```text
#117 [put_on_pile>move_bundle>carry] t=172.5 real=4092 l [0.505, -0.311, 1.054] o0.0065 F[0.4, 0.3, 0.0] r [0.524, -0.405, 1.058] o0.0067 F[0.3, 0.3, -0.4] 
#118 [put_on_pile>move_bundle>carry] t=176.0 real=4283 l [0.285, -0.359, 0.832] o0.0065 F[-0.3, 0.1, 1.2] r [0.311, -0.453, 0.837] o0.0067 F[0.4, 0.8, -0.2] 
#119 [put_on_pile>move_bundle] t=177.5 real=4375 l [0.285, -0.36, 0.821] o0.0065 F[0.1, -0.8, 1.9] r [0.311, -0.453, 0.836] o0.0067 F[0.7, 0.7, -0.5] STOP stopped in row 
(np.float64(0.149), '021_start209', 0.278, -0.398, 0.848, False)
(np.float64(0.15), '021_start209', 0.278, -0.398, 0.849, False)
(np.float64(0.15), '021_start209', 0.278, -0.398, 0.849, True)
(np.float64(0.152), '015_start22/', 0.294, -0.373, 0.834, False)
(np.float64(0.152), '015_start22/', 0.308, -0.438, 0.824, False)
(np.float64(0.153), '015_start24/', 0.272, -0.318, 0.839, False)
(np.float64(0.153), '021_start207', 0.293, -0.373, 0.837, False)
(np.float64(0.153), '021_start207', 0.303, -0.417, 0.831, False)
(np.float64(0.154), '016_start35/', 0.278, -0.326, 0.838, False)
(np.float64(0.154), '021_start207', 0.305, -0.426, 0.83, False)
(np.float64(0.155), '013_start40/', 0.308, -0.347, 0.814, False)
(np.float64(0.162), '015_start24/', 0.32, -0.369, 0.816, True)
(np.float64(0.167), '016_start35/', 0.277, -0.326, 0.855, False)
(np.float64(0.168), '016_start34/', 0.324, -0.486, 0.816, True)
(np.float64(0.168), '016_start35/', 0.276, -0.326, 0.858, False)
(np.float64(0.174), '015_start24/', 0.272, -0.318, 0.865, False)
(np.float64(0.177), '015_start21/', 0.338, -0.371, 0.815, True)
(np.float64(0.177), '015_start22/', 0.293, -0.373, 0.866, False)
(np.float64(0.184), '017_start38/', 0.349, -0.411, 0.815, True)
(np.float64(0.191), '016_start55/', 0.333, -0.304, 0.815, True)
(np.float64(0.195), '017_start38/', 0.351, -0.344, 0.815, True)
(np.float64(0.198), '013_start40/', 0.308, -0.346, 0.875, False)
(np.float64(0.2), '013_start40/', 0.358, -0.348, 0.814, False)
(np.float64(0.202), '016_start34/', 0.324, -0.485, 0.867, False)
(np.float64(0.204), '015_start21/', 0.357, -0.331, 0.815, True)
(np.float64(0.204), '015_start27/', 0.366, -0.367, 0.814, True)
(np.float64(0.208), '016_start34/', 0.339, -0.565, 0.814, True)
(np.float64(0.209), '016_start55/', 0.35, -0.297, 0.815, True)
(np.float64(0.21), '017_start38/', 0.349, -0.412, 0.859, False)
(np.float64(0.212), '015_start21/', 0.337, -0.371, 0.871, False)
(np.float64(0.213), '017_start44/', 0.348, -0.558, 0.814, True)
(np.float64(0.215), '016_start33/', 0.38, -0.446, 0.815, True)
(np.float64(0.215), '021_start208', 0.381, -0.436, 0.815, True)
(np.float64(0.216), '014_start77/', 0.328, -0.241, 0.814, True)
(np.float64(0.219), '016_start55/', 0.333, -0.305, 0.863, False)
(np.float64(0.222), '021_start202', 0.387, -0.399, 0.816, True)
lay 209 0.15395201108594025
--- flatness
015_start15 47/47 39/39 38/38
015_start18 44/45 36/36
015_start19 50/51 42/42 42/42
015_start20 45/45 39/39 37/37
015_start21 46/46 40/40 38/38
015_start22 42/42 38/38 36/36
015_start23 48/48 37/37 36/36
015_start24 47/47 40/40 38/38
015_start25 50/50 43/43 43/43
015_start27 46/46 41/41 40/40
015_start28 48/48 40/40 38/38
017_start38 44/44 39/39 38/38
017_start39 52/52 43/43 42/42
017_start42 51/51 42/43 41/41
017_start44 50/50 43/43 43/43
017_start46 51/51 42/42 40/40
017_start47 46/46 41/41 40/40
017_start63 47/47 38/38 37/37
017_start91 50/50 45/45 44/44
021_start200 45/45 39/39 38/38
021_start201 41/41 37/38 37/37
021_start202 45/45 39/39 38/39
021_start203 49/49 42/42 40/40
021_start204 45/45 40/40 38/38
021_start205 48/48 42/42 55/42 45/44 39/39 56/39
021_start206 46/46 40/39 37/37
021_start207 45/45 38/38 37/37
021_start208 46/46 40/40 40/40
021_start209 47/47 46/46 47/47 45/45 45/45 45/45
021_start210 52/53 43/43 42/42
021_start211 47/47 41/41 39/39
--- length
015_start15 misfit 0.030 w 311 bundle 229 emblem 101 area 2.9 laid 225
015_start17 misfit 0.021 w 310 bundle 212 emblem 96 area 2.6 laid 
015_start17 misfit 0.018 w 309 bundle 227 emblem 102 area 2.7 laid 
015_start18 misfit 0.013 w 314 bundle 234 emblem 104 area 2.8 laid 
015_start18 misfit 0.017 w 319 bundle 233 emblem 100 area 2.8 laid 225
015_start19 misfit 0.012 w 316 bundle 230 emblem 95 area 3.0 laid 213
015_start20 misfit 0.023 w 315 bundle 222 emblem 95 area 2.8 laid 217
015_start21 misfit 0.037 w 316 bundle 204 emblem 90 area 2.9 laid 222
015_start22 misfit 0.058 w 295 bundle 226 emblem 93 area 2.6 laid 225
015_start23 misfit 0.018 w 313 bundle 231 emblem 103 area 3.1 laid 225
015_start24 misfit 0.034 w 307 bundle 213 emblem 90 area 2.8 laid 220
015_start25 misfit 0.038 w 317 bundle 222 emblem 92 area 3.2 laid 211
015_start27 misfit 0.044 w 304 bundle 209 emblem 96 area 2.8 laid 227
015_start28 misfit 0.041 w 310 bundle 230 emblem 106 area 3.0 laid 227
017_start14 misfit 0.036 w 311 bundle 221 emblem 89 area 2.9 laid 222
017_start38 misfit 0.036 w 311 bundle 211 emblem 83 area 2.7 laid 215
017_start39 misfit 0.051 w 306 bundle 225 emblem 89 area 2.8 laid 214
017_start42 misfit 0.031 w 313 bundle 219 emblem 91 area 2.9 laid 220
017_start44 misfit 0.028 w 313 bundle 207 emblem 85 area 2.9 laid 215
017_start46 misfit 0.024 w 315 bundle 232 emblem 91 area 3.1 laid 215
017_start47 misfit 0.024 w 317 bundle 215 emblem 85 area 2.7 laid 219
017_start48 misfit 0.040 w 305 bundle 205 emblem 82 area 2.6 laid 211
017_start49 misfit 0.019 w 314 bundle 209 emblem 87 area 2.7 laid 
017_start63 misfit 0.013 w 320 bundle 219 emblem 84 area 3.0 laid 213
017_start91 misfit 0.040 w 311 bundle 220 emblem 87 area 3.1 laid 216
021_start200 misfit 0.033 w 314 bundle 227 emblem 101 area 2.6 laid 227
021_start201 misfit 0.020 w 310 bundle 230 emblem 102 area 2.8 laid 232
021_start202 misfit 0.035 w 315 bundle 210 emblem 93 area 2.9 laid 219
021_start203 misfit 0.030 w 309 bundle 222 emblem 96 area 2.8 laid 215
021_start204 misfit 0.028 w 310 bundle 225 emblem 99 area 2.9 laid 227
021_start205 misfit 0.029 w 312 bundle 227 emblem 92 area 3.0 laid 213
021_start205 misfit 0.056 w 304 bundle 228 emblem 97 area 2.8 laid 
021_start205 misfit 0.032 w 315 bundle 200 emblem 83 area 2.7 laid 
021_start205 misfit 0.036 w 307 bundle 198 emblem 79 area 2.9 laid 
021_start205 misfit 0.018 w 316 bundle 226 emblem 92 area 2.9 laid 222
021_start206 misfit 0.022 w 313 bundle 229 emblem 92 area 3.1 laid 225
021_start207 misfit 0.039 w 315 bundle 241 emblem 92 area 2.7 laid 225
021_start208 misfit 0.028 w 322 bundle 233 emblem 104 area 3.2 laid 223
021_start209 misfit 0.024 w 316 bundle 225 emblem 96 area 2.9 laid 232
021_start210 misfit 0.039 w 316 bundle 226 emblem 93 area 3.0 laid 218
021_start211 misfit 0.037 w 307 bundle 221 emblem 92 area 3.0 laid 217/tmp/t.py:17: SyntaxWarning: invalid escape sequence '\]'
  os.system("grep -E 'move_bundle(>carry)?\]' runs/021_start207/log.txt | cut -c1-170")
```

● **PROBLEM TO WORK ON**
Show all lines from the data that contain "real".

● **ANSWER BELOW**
#117 [put_on_pile>move_bundle>carry] t=172.5 real=4092 l [0.505, -0.311, 1.054] o0.0065 F[0.4, 0.3, 0.0] r [0.524, -0.405, 1.058] o0.0067 F[0.3, 0.3, -0.4] 
#118 [put_on_pile>move_bundle>carry] t=176.0 real=4283 l [0.285, -0.359, 0.832] o0.0065 F[-0.3, 0.1, 1.2] r [0.311, -0.453, 0.837] o0.0067 F[0.4, 0.8, -0.2] 
#119 [put_on_pile>move_bundle] t=177.5 real=4375 l [0.285, -0.36, 0.821] o0.0065 F[0.1, -0.8, 1.9] r [0.311, -0.453, 0.836] o0.0067 F[0.7, 0.7, -0.5] STOP stopped in row 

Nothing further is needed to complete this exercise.